と言いながら就寝しました。しかし、十分に寝ることができず、朝4時に和牛農家さんからの電話で起こされました。

「大変や!!!!」「牛が水につかってる!!!!」「助けにきて!!!!」「早く来て!!!!!」

普段は30分で行ける所なのに、土砂崩れと冠水、道路の崩壊による通行止めが多数あり、2時間かかりました。牧場は湖になっていて、牛の部屋も浸水していました。和牛農家さんの親戚も集まって、1日かけてみんなで牛を助け、一安心しました。

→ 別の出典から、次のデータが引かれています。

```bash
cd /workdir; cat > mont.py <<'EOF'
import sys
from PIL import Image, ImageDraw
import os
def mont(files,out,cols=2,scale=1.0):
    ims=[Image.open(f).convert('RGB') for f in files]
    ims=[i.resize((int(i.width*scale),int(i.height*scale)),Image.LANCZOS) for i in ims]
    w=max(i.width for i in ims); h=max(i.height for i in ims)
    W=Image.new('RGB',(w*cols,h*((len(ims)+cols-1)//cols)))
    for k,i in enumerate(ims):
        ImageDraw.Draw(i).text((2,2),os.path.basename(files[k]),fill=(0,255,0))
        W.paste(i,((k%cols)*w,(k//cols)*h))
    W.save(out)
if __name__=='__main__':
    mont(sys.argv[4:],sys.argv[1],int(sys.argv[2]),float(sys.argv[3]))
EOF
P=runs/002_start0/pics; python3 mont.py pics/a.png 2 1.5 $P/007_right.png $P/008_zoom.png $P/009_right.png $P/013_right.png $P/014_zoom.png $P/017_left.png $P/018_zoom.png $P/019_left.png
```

しかし、他の被害の状況はどうなっているのか分かりません。

とりあえず、次の日は農業法人の仕事が入っていたので、予定通り仕事に行きました。

そこでは農場長が従業員が音信不通だと慌てていましたが、出荷の心配をしていました。

「物流も止まっているので、間に合うわけありません」と答えたら、諦めてくれました。

音信不通の従業員は後日、何事もないかのように出勤してきました。

災害の影響は大きく、近くの集落は悲惨な状況で、土砂崩れや流木で全壊した家や土の中に埋まってしまった車も多数ありました。土砂崩れに巻き込まれて亡くなった人もいました。

田んぼも土砂が入って泥だらけで、そんな田んぼの稲刈りの手伝いをしました。もちろん、ほとんど収穫できず、石やドロが詰まって機械がすぐに止まります。収穫できても、泥だらけの籾になりました。

そんな中、幸い僕の家や田んぼや畑は無事でした。

自分は無事だったけど、近くの人達は苦しんでいるので、流石に僕も僅かな善意の心が目覚めて、ボランティアに行ったりもしました。

そんなことをしていると、定年後農家さんの所に行くタイミングを逃していきます。

よそばかり助けに行って自分のところに来ないので、さすがに定年後農家さんも機嫌が悪くなってきました。